Les familles dont le territoire ancestral est exploité reçoivent des compensations négociées lors d’ententes d’harmonisation.

« Quand un plan de développement de coupe est décidé, donne en exemple Constant Awashish, l’industrie forestière informe par lettre le conseil de bande de la communauté concernée et organise une rencontre avec le bureau d’harmonisation pour connaître les besoins des familles concernées. La compagnie forestière explique aux chefs de territoire la coupe qui sera faite. Ceux-ci l’expliquent ensuite aux familles concernées. »

C’est le rôle de Mario Ottawa. L’élu au Conseil des Atikamekw de Manawan est le chef du territoire familial Madonnac, que se partagent six familles. C’est lui qui les consulte « pour connaître leur intérêt particulier dans ce coin-là ». Est-ce que ça touche à leurs aires de trappe ou à des ravages d’orignaux, ces secteurs boisés où ils se rassemblent? Est-ce qu’il y a des tanières d’ours à protéger? « C’est avec ça que je négocie avec les compagnies forestières. »

Si la famille commence par dire non, elle cède souvent par la suite. « La compagnie nous offre une autre possibilité ou une autre méthode de coupe, ils jouent beaucoup là-dessus », mentionne Mario Ottawa. De pourparlers en contre-propositions, les deux parties finissent par s’entendre.

Ce qu’on souhaite là-dedans, c’est que ce soit gagnant-gagnant.

Mario Ottawa, chef de territoire

La compagnie « les accommode avec du bois de chauffage, l’ouverture de routes l’hiver, de l’essence pour les gens de la famille, des montants minimes par rapport aux profits qu’elle va générer avec la coupe », précise le grand chef Awashish.

Selon lui, les familles sont déjà dans des situations précaires, alors elles acceptent. « Elles ont l’impression qu’elles sont allées chercher beaucoup, mais en réalité c’est pas beaucoup. » Selon lui, cette façon de faire divise les communautés, les familles. « Ça divise notre nation.
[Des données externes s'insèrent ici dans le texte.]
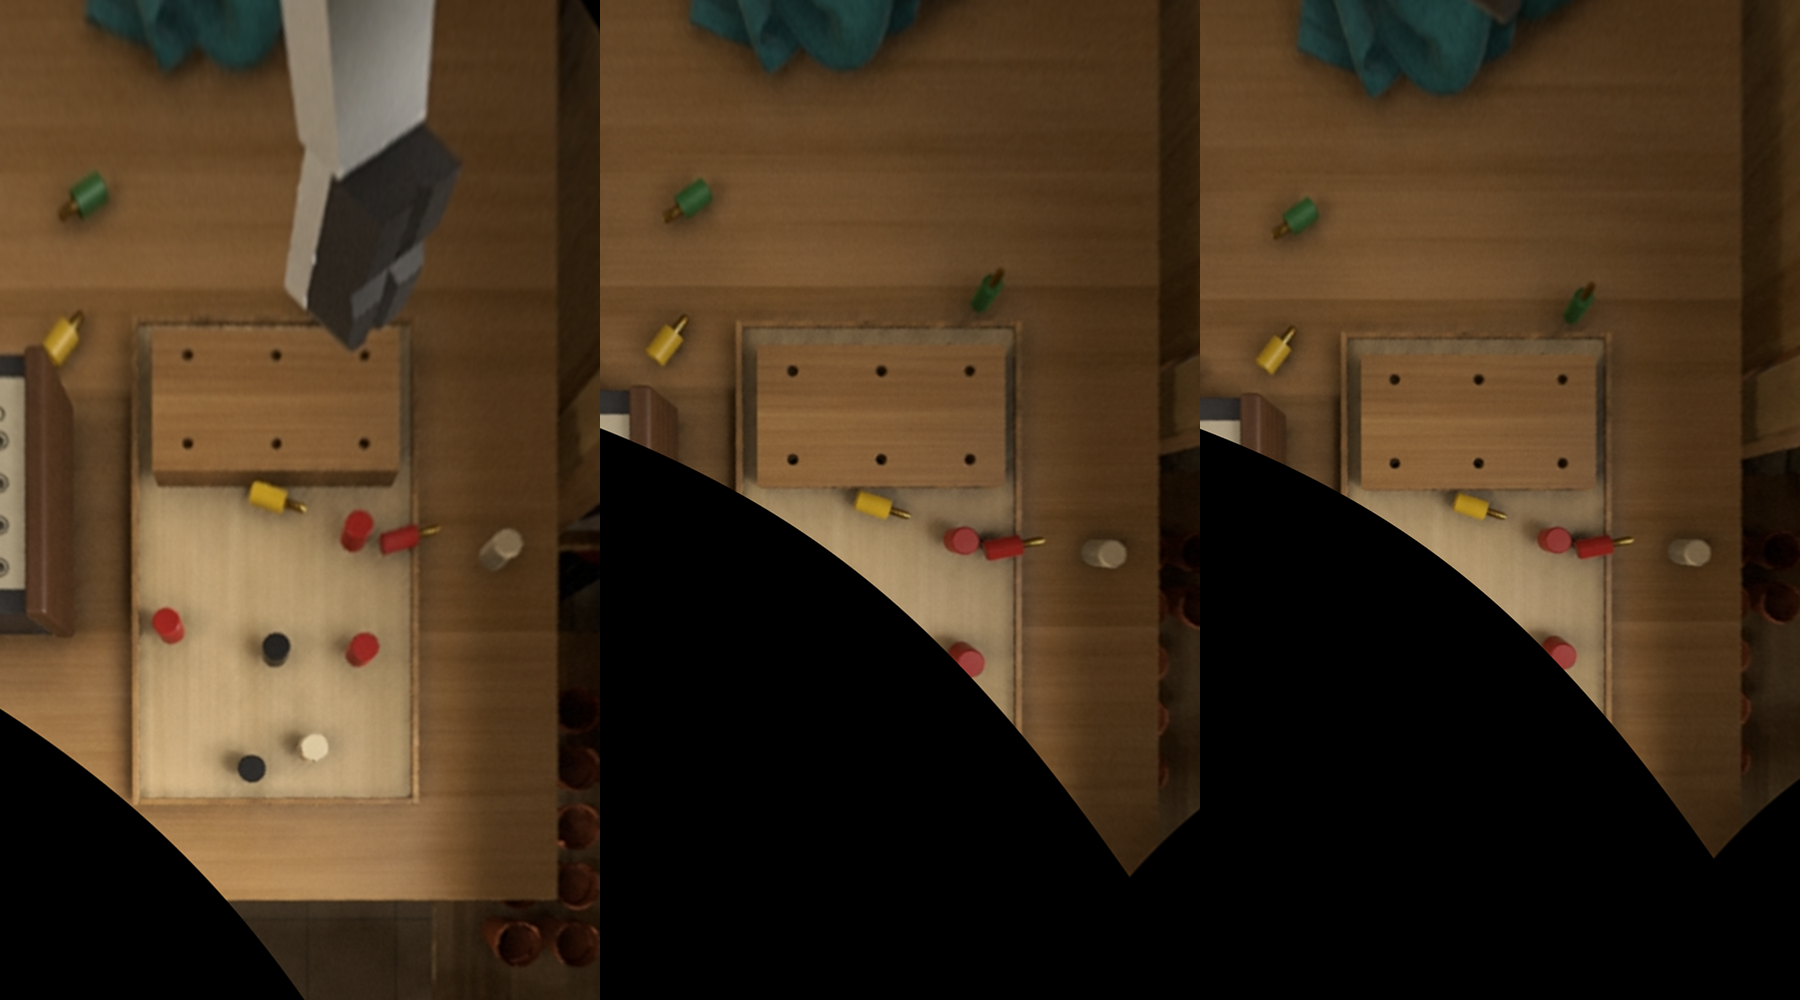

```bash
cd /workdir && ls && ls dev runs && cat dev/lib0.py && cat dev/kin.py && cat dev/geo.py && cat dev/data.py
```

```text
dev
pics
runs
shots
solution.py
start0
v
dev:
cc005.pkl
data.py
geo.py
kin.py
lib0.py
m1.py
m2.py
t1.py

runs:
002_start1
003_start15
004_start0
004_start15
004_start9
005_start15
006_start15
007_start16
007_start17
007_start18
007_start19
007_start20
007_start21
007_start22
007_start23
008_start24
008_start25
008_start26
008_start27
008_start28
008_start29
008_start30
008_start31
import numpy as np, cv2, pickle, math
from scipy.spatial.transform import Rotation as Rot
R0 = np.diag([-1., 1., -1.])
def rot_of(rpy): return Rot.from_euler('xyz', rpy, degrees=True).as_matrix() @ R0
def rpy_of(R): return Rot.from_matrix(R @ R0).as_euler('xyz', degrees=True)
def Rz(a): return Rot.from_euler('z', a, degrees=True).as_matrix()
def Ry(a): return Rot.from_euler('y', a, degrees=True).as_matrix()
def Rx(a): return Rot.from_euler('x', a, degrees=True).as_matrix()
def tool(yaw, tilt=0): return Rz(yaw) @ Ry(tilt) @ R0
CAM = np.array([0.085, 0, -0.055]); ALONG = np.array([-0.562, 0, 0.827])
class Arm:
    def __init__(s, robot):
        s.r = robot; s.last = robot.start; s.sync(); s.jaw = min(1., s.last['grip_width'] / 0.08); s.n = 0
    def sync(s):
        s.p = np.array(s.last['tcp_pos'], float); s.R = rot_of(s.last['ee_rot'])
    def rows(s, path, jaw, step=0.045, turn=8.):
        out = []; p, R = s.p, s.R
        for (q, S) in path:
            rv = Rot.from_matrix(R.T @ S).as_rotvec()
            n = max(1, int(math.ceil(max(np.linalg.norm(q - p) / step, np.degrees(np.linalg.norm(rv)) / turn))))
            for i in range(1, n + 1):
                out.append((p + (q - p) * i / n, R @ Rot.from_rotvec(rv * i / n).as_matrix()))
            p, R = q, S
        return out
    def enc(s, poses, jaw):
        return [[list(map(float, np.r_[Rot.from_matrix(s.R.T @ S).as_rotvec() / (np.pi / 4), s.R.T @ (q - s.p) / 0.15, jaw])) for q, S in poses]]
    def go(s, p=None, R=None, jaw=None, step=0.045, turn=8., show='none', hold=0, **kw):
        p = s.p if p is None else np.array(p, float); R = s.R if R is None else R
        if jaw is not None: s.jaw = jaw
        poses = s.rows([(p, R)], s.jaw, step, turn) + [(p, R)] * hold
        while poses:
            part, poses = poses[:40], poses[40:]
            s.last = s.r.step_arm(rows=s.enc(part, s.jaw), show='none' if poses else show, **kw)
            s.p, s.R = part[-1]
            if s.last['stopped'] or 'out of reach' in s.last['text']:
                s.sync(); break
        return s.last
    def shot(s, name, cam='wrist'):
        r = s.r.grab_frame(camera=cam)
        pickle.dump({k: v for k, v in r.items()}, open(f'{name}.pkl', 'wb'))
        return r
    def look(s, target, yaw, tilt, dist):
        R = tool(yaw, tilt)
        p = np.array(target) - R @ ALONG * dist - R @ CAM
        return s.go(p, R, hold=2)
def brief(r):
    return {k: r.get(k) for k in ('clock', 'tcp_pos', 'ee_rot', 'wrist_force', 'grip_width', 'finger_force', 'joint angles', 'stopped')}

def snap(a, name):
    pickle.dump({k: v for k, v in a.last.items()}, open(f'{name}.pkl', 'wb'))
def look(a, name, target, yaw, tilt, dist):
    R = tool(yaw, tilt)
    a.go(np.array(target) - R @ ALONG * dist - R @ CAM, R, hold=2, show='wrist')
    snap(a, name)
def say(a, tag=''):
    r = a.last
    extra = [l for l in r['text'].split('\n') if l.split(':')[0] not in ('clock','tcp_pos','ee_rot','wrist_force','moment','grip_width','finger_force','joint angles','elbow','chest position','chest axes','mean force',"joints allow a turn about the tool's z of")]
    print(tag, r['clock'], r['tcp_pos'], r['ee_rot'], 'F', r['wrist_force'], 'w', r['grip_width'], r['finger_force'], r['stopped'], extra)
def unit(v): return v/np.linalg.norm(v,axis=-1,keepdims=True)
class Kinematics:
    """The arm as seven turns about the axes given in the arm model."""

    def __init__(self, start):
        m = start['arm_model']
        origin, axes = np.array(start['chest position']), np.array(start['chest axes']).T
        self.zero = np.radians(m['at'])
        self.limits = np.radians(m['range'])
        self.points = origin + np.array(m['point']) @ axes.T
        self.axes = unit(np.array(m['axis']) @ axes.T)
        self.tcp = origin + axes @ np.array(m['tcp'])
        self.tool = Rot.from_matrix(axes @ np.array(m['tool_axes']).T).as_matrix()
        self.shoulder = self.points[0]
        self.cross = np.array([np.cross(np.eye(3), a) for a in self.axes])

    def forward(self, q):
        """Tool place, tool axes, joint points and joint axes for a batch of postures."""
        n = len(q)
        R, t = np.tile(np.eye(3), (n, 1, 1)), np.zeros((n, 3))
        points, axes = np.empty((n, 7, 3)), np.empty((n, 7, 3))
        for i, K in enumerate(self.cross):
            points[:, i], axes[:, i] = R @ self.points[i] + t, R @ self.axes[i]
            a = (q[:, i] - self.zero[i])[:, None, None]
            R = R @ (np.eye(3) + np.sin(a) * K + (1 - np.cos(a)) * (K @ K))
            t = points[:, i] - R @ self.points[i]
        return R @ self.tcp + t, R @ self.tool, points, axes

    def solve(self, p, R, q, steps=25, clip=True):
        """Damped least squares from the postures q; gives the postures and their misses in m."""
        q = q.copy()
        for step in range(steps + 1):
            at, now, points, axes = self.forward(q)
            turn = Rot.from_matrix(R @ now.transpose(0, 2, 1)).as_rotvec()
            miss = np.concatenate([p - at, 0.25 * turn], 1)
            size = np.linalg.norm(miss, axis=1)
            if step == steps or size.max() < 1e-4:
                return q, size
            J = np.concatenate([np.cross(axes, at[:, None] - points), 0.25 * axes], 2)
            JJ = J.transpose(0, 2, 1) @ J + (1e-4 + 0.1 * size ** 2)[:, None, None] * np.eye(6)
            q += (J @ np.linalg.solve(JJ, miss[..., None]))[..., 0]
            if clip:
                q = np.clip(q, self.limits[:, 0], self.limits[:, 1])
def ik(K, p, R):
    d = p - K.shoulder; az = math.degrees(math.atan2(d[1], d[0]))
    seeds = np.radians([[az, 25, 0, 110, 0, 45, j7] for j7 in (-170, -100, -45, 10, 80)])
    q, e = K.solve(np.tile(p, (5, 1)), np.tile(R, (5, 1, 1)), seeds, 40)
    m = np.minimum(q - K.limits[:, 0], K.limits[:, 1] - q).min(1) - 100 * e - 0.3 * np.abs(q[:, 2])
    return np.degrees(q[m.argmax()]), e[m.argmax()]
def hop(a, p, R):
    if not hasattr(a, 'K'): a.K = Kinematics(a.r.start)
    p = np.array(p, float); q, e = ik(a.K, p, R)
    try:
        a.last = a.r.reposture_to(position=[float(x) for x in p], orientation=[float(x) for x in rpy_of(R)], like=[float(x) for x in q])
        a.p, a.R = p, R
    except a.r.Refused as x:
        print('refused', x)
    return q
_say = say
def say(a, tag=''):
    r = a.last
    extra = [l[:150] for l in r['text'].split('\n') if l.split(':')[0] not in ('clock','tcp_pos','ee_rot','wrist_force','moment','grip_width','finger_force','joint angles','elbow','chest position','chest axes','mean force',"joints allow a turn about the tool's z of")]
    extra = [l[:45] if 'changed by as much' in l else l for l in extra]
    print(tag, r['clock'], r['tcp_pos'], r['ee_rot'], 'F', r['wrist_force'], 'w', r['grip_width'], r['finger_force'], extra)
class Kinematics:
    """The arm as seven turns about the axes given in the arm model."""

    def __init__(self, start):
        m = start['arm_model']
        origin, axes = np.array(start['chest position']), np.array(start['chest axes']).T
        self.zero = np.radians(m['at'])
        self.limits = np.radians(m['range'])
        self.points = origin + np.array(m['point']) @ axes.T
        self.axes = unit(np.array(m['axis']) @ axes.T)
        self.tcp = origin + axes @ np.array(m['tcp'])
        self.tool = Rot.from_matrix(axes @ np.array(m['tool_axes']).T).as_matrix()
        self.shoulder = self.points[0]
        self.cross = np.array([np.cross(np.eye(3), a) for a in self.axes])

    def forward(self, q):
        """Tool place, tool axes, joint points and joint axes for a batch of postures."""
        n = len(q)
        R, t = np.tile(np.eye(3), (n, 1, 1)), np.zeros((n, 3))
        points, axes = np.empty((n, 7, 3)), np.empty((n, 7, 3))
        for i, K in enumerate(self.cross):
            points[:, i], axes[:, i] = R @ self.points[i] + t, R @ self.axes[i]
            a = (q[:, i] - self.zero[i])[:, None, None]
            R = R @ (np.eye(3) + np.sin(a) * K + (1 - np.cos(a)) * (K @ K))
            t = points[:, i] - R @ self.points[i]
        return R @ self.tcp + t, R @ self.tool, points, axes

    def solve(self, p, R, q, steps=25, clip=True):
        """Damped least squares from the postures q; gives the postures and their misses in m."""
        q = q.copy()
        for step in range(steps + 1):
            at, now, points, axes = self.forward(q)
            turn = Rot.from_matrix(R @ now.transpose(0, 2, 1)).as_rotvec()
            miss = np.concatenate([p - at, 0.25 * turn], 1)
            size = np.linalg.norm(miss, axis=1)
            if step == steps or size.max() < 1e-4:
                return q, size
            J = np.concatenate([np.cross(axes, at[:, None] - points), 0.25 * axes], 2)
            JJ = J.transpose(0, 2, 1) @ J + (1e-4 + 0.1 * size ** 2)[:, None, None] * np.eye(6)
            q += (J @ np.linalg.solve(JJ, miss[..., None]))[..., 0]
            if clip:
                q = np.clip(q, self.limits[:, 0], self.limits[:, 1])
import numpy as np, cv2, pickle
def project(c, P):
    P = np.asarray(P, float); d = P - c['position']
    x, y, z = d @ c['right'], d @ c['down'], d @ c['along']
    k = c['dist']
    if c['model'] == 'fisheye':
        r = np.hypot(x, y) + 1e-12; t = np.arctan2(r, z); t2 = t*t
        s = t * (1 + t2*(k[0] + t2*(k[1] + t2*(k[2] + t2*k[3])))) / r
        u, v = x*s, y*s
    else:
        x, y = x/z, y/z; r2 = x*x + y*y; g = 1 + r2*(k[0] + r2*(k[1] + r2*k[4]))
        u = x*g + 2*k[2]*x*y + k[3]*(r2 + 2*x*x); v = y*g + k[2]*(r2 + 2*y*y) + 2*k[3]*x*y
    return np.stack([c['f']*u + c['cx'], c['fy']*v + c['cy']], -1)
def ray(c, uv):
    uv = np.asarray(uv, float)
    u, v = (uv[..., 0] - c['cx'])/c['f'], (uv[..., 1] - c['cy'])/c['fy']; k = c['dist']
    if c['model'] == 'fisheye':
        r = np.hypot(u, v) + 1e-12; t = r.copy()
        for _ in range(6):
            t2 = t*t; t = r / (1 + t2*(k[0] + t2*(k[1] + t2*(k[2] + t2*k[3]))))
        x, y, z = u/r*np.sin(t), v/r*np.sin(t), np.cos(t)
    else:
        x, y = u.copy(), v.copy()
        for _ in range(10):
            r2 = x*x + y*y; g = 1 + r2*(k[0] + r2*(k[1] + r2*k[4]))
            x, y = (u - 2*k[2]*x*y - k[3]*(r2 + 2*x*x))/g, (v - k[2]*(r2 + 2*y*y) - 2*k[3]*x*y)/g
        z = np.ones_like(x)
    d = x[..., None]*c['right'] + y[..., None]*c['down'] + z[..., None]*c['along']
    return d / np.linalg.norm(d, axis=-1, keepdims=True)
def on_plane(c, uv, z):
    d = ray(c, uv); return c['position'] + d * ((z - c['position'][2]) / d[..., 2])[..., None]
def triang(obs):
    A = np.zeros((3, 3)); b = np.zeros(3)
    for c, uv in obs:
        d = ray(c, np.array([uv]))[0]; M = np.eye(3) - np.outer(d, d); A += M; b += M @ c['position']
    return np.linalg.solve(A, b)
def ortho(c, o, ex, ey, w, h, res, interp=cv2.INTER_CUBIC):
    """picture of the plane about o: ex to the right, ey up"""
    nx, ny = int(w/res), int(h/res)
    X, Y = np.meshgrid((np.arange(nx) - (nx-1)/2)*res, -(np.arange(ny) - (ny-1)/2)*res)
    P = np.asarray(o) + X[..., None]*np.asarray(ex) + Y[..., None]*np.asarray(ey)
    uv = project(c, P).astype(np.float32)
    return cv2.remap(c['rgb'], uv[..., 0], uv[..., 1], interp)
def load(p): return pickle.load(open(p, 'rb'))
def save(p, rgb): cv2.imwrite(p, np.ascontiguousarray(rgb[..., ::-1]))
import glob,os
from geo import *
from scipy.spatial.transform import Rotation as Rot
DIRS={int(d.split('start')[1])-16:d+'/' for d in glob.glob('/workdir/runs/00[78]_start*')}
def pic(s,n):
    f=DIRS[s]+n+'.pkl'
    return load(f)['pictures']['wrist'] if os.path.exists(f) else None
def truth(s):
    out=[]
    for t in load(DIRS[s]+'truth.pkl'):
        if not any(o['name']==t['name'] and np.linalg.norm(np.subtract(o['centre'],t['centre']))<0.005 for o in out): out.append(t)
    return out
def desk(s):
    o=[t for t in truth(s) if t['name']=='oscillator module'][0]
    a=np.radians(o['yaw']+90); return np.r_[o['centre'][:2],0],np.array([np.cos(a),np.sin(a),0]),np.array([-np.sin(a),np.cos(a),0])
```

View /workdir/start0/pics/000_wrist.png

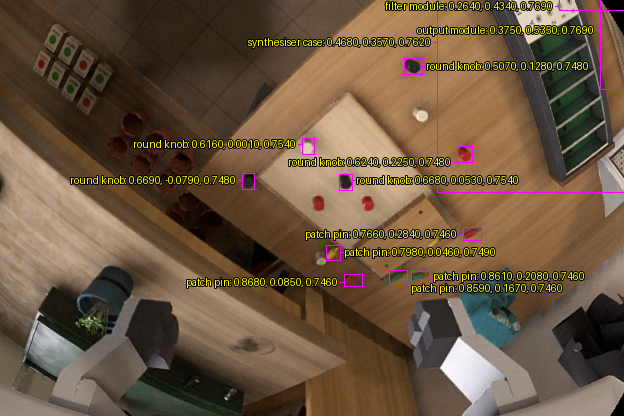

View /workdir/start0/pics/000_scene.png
C’est ça les effets de l’approche actuelle avec l’industrie. »

Nous, les Autochtones, on a toujours été protecteurs de notre territoire. C’est pas pour rien qu’on en parle encore aujourd’hui et qu’on déplore l’industrie et l’exploitation des ressources naturelles sans notre consentement réel, sans bénéfices pour nous.

Constant Awashish, grand chef du Conseil de la Nation Atikamekw
Le grand chef et président de la nation Atikamekw, Constant Awashish.

Le grand chef et président de la nation Atikamekw, Constant Awashish.

Photo : Radio-Canada / Jean-Francois Villeneuve

Le grand chef déplore « les violations des normes » par les exploitants. « C’est tout le temps camouflé en erreur humaine, erreur de compréhension, de communication, il y a toujours une porte de sortie pour les industries. »

S’il comprend que la société a besoin d’un moteur économique, il déplore que cette même société oublie « que nous, les Atikamekw, c’est notre territoire ». Le grand chef rappelle que ses ancêtres ont voulu le partager, mais « en voulant le partager, on s’est fait mettre de côté et on est devenus spectateurs dans l’exploitation des ressources naturelles; on veut juste reprendre notre place ».

« Pourquoi [ne] pas nous donner un sentiment d’appartenance, au lieu de toujours nous écraser, nous mettre dans le coin, créer une frustration, créer le sentiment qu’on ne fait pas partie de l’équipe? », ajoute Constant Awashish.

Alors que le processus de revendication territoriale se poursuit entre sa nation et les gouvernements, le grand chef du Conseil de la Nation Atikamekw est clair : il veut donner de l’espoir aux jeunes, il veut permettre aux trois communautés de se développer en profitant elles aussi des richesses que leur procure le Nitaskinan.